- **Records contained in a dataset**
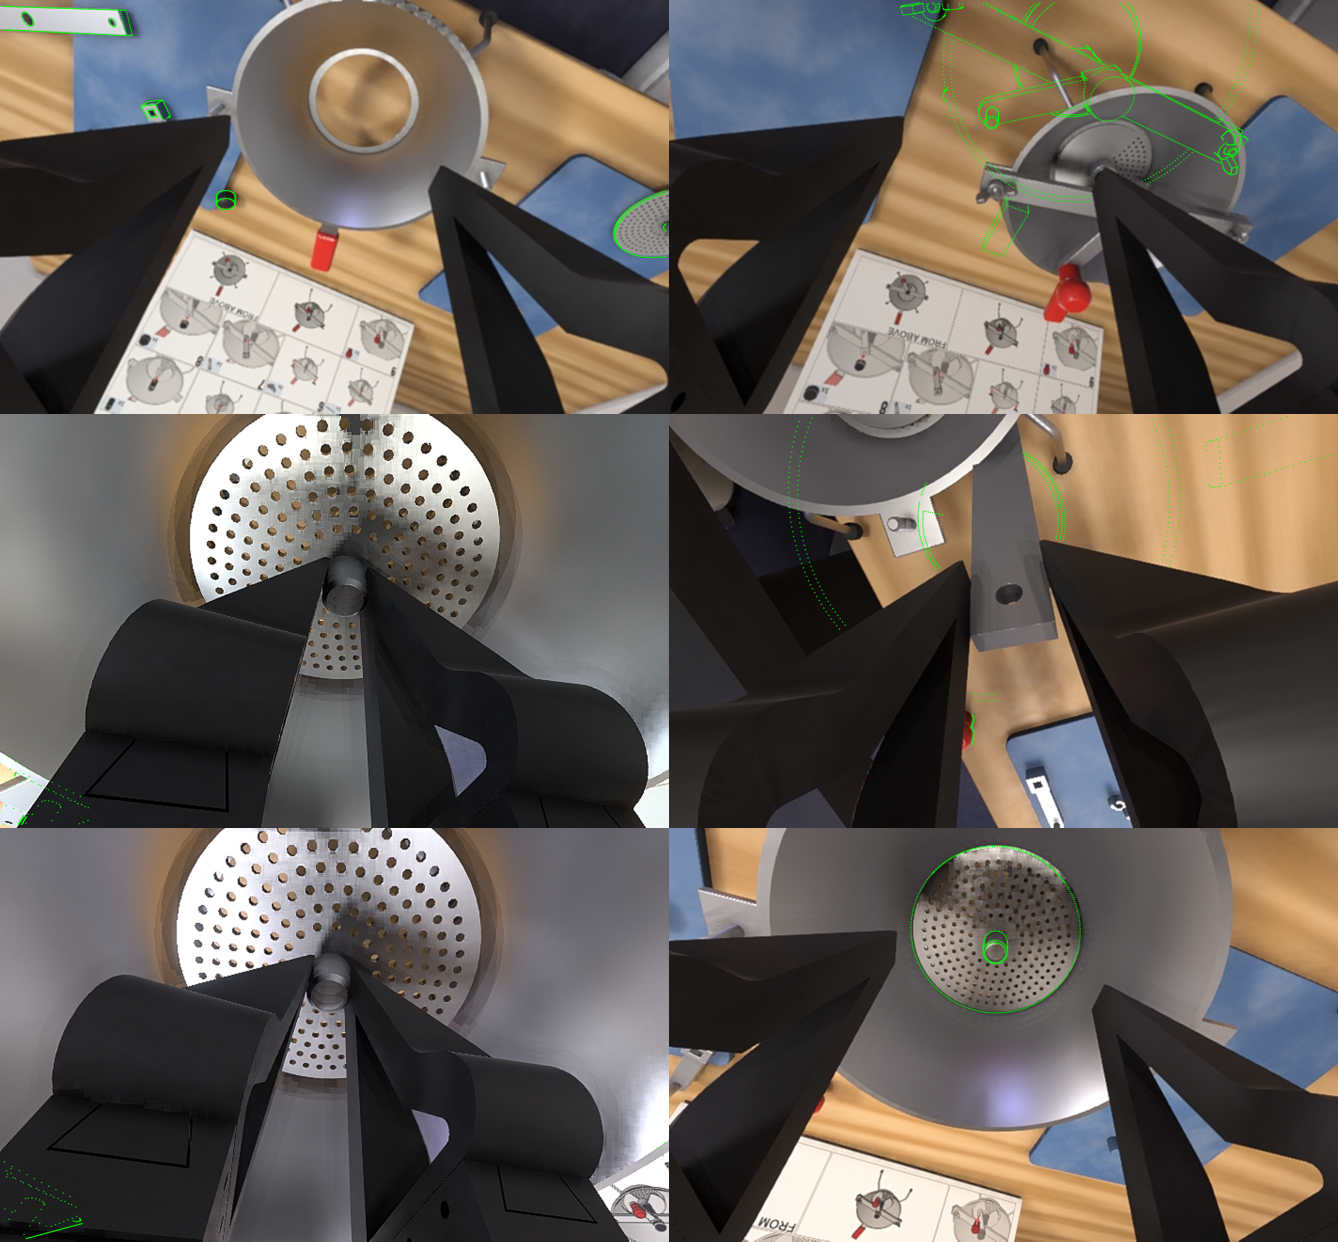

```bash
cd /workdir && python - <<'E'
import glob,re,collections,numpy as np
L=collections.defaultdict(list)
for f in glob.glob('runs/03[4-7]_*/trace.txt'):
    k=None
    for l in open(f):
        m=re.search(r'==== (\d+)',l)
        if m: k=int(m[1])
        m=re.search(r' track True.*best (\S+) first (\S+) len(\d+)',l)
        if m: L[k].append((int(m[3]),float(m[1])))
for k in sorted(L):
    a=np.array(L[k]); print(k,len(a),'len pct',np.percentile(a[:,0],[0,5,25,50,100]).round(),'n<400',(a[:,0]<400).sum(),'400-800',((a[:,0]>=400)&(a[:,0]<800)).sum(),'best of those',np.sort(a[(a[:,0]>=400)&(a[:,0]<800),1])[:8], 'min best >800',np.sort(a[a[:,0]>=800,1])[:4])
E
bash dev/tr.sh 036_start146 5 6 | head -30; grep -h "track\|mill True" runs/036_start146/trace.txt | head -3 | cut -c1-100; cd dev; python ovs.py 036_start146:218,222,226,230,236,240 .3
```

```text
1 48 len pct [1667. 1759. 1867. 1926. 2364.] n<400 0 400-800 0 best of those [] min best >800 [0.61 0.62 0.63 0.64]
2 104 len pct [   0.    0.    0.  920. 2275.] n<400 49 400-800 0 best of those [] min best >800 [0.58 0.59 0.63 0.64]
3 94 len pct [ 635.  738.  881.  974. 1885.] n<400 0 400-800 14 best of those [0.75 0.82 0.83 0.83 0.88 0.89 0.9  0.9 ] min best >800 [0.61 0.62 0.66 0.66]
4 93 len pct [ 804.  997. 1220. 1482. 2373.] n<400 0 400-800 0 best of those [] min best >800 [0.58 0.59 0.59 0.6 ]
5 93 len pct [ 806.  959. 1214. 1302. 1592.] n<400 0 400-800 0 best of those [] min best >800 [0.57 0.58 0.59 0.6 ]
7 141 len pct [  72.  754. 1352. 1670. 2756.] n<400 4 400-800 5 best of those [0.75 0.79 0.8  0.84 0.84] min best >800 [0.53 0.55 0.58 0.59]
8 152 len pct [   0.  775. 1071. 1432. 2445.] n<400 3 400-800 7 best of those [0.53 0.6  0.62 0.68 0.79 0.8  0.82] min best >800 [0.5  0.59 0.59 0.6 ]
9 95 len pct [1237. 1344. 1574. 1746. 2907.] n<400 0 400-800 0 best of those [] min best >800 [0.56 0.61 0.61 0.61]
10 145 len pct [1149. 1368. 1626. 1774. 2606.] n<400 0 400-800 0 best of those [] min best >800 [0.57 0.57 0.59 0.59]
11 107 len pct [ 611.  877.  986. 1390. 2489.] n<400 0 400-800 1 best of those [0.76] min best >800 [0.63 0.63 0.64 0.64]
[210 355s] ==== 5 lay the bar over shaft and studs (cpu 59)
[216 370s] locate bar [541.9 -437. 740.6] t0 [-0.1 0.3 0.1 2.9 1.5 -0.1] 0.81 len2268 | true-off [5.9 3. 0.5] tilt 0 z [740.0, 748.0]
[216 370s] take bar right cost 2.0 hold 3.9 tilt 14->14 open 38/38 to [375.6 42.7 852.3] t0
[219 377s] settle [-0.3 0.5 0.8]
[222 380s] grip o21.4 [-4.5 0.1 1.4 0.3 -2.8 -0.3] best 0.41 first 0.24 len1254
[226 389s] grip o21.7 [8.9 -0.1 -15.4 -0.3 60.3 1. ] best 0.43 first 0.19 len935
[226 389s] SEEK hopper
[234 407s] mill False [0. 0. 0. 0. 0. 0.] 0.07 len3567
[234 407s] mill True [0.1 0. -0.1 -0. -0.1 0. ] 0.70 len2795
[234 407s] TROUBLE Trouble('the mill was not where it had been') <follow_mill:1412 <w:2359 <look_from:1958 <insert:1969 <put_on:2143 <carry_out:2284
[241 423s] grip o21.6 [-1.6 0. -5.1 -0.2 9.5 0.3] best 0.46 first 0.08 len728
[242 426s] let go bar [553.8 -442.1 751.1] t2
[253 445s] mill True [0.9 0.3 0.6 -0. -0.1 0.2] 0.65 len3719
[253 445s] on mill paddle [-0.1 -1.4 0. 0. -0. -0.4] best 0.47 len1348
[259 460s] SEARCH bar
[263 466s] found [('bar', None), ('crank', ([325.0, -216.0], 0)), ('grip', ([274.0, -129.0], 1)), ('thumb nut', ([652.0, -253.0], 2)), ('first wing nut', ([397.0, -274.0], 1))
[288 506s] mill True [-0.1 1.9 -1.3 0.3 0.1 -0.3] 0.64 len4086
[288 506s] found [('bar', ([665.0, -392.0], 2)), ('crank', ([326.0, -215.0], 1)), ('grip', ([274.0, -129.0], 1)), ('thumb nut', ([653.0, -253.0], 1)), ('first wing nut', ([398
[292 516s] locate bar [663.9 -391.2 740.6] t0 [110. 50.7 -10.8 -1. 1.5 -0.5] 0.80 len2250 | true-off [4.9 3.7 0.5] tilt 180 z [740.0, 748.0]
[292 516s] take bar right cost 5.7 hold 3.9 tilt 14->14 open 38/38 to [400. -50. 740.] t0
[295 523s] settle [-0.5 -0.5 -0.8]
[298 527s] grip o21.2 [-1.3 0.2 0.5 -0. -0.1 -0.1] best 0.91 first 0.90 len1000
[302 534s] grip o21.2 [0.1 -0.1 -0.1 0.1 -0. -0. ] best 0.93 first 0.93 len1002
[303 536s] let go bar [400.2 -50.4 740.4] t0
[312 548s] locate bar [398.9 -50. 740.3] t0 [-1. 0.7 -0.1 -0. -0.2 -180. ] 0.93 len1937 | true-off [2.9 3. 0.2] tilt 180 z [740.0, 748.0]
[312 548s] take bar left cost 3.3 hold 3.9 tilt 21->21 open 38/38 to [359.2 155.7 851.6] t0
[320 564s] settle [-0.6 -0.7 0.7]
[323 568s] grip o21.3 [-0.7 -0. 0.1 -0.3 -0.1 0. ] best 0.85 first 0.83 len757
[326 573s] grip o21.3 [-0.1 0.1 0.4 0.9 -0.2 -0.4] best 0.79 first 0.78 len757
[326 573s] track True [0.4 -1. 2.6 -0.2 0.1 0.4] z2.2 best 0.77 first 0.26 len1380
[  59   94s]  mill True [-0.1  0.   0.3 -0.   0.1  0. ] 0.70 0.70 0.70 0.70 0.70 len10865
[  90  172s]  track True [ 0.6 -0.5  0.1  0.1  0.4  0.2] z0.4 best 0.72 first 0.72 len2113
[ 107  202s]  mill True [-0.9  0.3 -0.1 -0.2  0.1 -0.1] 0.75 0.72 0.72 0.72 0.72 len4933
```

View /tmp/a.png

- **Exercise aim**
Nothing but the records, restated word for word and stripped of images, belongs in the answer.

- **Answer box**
```bash
cd /workdir && python - <<'E'
import glob,re,collections,numpy as np
L=collections.defaultdict(list)
for f in glob.glob('runs/03[4-7]_*/trace.txt'):
    k=None
    for l in open(f):
        m=re.search(r'==== (\d+)',l)
        if m: k=int(m[1])
        m=re.search(r' track True.*best (\S+) first (\S+) len(\d+)',l)
        if m: L[k].append((int(m[3]),float(m[1])))
for k in sorted(L):
    a=np.array(L[k]); print(k,len(a),'len pct',np.percentile(a[:,0],[0,5,25,50,100]).round(),'n<400',(a[:,0]<400).sum(),'400-800',((a[:,0]>=400)&(a[:,0]<800)).sum(),'best of those',np.sort(a[(a[:,0]>=400)&(a[:,0]<800),1])[:8], 'min best >800',np.sort(a[a[:,0]>=800,1])[:4])
E
bash dev/tr.sh 036_start146 5 6 | head -30; grep -h "track\|mill True" runs/036_start146/trace.txt | head -3 | cut -c1-100; cd dev; python ovs.py 036_start146:218,222,226,230,236,240 .3
```

```text
1 48 len pct [1667. 1759. 1867. 1926. 2364.] n<400 0 400-800 0 best of those [] min best >800 [0.61 0.62 0.63 0.64]
2 104 len pct [   0.    0.    0.  920. 2275.] n<400 49 400-800 0 best of those [] min best >800 [0.58 0.59 0.63 0.64]
3 94 len pct [ 635.  738.  881.  974. 1885.] n<400 0 400-800 14 best of those [0.75 0.82 0.83 0.83 0.88 0.89 0.9  0.9 ] min best >800 [0.61 0.62 0.66 0.66]
4 93 len pct [ 804.  997. 1220. 1482. 2373.] n<400 0 400-800 0 best of those [] min best >800 [0.58 0.59 0.59 0.6 ]
5 93 len pct [ 806.  959. 1214. 1302. 1592.] n<400 0 400-800 0 best of those [] min best >800 [0.57 0.58 0.59 0.6 ]
7 141 len pct [  72.  754. 1352. 1670. 2756.] n<400 4 400-800 5 best of those [0.75 0.79 0.8  0.84 0.84] min best >800 [0.53 0.55 0.58 0.59]
8 152 len pct [   0.  775. 1071. 1432. 2445.] n<400 3 400-800 7 best of those [0.53 0.6  0.62 0.68 0.79 0.8  0.82] min best >800 [0.5  0.59 0.59 0.6 ]
9 95 len pct [1237. 1344. 1574. 1746. 2907.] n<400 0 400-800 0 best of those [] min best >800 [0.56 0.61 0.61 0.61]
10 145 len pct [1149. 1368. 1626. 1774. 2606.] n<400 0 400-800 0 best of those [] min best >800 [0.57 0.57 0.59 0.59]
11 107 len pct [ 611.  877.  986. 1390. 2489.] n<400 0 400-800 1 best of those [0.76] min best >800 [0.63 0.63 0.64 0.64]
[210 355s] ==== 5 lay the bar over shaft and studs (cpu 59)
[216 370s] locate bar [541.9 -437. 740.6] t0 [-0.1 0.3 0.1 2.9 1.5 -0.1] 0.81 len2268 | true-off [5.9 3. 0.5] tilt 0 z [740.0, 748.0]
[216 370s] take bar right cost 2.0 hold 3.9 tilt 14->14 open 38/38 to [375.6 42.7 852.3] t0
[219 377s] settle [-0.3 0.5 0.8]
[222 380s] grip o21.4 [-4.5 0.1 1.4 0.3 -2.8 -0.3] best 0.41 first 0.24 len1254
[226 389s] grip o21.7 [8.9 -0.1 -15.4 -0.3 60.3 1. ] best 0.43 first 0.19 len935
[226 389s] SEEK hopper
[234 407s] mill False [0. 0. 0. 0. 0. 0.] 0.07 len3567
[234 407s] mill True [0.1 0. -0.1 -0. -0.1 0. ] 0.70 len2795
[234 407s] TROUBLE Trouble('the mill was not where it had been') <follow_mill:1412 <w:2359 <look_from:1958 <insert:1969 <put_on:2143 <carry_out:2284
[241 423s] grip o21.6 [-1.6 0. -5.1 -0.2 9.5 0.3] best 0.46 first 0.08 len728
[242 426s] let go bar [553.8 -442.1 751.1] t2
[253 445s] mill True [0.9 0.3 0.6 -0. -0.1 0.2] 0.65 len3719
[253 445s] on mill paddle [-0.1 -1.4 0. 0. -0. -0.4] best 0.47 len1348
[259 460s] SEARCH bar
[263 466s] found [('bar', None), ('crank', ([325.0, -216.0], 0)), ('grip', ([274.0, -129.0], 1)), ('thumb nut', ([652.0, -253.0], 2)), ('first wing nut', ([397.0, -274.0], 1))
[288 506s] mill True [-0.1 1.9 -1.3 0.3 0.1 -0.3] 0.64 len4086
[288 506s] found [('bar', ([665.0, -392.0], 2)), ('crank', ([326.0, -215.0], 1)), ('grip', ([274.0, -129.0], 1)), ('thumb nut', ([653.0, -253.0], 1)), ('first wing nut', ([398
[292 516s] locate bar [663.9 -391.2 740.6] t0 [110. 50.7 -10.8 -1. 1.5 -0.5] 0.80 len2250 | true-off [4.9 3.7 0.5] tilt 180 z [740.0, 748.0]
[292 516s] take bar right cost 5.7 hold 3.9 tilt 14->14 open 38/38 to [400. -50. 740.] t0
[295 523s] settle [-0.5 -0.5 -0.8]
[298 527s] grip o21.2 [-1.3 0.2 0.5 -0. -0.1 -0.1] best 0.91 first 0.90 len1000
[302 534s] grip o21.2 [0.1 -0.1 -0.1 0.1 -0. -0. ] best 0.93 first 0.93 len1002
[303 536s] let go bar [400.2 -50.4 740.4] t0
[312 548s] locate bar [398.9 -50. 740.3] t0 [-1. 0.7 -0.1 -0. -0.2 -180. ] 0.93 len1937 | true-off [2.9 3. 0.2] tilt 180 z [740.0, 748.0]
[312 548s] take bar left cost 3.3 hold 3.9 tilt 21->21 open 38/38 to [359.2 155.7 851.6] t0
[320 564s] settle [-0.6 -0.7 0.7]
[323 568s] grip o21.3 [-0.7 -0. 0.1 -0.3 -0.1 0. ] best 0.85 first 0.83 len757
[326 573s] grip o21.3 [-0.1 0.1 0.4 0.9 -0.2 -0.4] best 0.79 first 0.78 len757
[326 573s] track True [0.4 -1. 2.6 -0.2 0.1 0.4] z2.2 best 0.77 first 0.26 len1380
[  59   94s]  mill True [-0.1  0.   0.3 -0.   0.1  0. ] 0.70 0.70 0.70 0.70 0.70 len10865
[  90  172s]  track True [ 0.6 -0.5  0.1  0.1  0.4  0.2] z0.4 best 0.72 first 0.72 len2113
[ 107  202s]  mill True [-0.9  0.3 -0.1 -0.2  0.1 -0.1] 0.75 0.72 0.72 0.72 0.72 len4933
```

View /tmp/a.png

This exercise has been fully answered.